More about "4-(5-benzo(1,3)dioxol-5-yl-4-pyridin-2-yl-1H-imidazol-2-yl)benzamide"

4-(5-benzo(1,3)dioxol-5-yl-4-pyridin-2-yl-1H-imidazol-2-yl)benzamide, also known as BDB or benzodioxolbenzamide, is a chemical compound with promising therapeutic applications.
It is a derivative of benzamide, containing a benzodioxole and imidazole moiety attached to a pyridine ring.
This versatile molecule has been extensively studied in the fields of medicinal chemistry and drug discovery.
In addition to its primary structure, 4-(5-benzo(1,3)dioxol-5-yl-4-pyridin-2-yl-1H-imidazol-2-yl)benzamide shares similarities with other notable compounds, such as SB431542, a potent and selective inhibitor of the TGF-beta superfamily type I activin receptor-like kinases (ALK4, ALK5, and ALK7).

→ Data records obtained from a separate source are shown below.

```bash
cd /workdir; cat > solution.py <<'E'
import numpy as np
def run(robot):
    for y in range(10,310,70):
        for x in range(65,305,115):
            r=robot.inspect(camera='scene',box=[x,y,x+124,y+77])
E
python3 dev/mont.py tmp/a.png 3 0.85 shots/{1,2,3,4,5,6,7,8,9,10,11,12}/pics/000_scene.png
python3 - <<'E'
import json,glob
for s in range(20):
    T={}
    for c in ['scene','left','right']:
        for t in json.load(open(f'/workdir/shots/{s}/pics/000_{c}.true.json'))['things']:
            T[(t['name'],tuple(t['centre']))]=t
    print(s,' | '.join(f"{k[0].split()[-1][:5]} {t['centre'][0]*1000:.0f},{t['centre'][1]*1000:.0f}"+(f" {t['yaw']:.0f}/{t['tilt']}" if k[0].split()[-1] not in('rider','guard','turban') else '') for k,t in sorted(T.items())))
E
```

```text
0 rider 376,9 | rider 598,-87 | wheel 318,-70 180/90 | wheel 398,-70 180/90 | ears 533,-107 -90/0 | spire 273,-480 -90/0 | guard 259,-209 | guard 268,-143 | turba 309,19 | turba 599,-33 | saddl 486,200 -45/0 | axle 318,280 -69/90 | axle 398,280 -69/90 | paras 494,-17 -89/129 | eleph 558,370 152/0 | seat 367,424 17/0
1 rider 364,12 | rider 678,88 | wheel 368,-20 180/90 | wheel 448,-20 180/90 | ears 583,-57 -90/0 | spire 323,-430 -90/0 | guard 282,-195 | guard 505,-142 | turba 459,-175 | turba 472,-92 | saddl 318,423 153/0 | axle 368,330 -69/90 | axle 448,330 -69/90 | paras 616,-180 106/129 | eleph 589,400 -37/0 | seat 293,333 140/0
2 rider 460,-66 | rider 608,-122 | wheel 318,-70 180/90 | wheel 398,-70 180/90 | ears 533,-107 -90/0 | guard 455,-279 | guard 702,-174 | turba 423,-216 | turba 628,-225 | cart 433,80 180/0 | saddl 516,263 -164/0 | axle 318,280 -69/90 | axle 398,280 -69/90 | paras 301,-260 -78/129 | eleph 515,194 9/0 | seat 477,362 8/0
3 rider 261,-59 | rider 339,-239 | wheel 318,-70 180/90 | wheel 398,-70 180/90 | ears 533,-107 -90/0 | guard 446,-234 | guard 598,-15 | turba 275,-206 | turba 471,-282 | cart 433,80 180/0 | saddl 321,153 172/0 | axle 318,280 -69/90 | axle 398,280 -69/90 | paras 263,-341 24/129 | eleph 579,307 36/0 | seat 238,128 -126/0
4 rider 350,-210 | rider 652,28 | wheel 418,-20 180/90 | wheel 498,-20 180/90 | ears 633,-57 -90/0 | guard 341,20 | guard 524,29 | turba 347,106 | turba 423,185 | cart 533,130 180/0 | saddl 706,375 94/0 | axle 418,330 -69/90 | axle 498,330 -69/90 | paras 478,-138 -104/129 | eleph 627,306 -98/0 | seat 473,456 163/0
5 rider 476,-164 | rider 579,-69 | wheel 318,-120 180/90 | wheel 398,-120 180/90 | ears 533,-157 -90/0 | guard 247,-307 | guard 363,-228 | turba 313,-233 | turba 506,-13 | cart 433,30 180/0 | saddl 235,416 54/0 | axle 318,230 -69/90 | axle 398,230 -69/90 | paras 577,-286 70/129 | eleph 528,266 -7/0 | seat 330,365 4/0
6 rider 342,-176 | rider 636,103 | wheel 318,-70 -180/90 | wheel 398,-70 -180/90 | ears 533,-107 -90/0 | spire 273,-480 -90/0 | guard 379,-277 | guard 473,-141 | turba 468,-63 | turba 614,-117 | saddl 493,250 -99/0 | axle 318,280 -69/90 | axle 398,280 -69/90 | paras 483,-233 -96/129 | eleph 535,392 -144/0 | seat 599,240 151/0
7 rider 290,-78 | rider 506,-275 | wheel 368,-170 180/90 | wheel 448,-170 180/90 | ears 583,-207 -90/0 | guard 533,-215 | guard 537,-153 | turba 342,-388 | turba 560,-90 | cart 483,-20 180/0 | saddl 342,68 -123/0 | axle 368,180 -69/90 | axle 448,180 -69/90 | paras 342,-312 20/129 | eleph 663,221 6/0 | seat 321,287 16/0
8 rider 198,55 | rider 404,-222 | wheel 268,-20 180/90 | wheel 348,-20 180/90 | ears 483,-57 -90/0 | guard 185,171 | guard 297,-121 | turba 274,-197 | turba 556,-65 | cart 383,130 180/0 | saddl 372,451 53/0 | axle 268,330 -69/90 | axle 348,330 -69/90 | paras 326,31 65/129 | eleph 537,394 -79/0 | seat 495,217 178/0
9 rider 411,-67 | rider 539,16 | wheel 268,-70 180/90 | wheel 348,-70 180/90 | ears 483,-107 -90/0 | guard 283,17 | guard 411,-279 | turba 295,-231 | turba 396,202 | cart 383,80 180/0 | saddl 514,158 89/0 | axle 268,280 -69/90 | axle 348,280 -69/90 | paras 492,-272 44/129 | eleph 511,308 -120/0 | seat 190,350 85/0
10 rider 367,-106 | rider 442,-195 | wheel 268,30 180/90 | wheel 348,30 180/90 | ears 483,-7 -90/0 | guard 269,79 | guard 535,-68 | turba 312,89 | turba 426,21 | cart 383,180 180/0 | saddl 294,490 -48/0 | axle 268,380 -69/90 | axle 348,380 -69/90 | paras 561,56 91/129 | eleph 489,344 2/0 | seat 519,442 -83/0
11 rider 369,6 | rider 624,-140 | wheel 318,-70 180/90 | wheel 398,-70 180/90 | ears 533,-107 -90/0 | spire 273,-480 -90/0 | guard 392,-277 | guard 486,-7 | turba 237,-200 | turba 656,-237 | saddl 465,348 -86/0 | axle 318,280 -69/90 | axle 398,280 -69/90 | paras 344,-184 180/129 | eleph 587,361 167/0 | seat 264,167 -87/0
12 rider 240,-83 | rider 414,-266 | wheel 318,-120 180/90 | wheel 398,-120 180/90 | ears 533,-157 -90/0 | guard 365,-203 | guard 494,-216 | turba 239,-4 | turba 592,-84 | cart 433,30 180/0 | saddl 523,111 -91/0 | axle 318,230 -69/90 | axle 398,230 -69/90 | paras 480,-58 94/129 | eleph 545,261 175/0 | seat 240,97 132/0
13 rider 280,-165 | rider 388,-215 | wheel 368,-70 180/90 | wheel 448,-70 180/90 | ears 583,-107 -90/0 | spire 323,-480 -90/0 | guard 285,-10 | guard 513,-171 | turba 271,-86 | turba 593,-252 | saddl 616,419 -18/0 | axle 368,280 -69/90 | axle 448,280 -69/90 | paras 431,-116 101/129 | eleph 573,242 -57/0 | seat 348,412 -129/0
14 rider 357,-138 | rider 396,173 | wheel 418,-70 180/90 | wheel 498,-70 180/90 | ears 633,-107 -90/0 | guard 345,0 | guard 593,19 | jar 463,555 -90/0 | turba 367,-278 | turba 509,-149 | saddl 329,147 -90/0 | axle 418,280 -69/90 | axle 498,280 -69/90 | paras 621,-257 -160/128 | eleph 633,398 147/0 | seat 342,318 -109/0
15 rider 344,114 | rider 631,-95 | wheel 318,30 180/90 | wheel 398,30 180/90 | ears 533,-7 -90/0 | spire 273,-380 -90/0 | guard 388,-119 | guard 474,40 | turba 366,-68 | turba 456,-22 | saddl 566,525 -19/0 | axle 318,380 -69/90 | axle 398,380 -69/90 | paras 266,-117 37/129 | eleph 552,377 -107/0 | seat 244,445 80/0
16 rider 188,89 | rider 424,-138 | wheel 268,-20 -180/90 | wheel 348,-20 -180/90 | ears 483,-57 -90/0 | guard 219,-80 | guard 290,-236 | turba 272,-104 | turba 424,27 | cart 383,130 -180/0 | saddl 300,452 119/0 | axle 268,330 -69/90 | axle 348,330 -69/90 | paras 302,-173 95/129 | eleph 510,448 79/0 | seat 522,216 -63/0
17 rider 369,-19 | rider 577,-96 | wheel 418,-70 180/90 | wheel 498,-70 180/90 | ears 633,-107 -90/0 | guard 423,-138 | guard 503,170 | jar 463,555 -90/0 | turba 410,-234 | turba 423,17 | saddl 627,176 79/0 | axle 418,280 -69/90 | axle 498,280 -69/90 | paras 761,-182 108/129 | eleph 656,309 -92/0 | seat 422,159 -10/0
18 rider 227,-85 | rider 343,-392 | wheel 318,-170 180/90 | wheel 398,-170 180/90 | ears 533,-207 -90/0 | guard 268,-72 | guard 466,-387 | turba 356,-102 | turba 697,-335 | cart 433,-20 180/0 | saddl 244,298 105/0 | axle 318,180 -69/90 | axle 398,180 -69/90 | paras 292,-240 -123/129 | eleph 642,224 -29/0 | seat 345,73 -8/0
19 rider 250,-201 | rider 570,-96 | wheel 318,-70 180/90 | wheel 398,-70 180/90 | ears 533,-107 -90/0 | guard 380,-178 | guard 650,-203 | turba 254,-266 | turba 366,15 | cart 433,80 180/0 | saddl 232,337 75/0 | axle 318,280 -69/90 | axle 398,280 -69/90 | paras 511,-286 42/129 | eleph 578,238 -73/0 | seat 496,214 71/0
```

Similarly, the compound may interact with cell culture media components like DMEM/F12, GlutaMAX, Penicillin/streptomycin, FBS, N2 supplement, B27 supplement, and Non-essential amino acids, which are commonly used in research involving this molecule.
Researchers can optimize their studies on 4-(5-benzo(1,3)dioxol-5-yl-4-pyridin-2-yl-1H-imidazol-2-yl)benzamide by utilizing PubCompare.ai, an AI-driven platform that helps locate and compare protocols from literature, preprints, and patents.
This ensures reproducible and accruate results, leading to breakthroughs in the development of novel therapies based on this promising compound.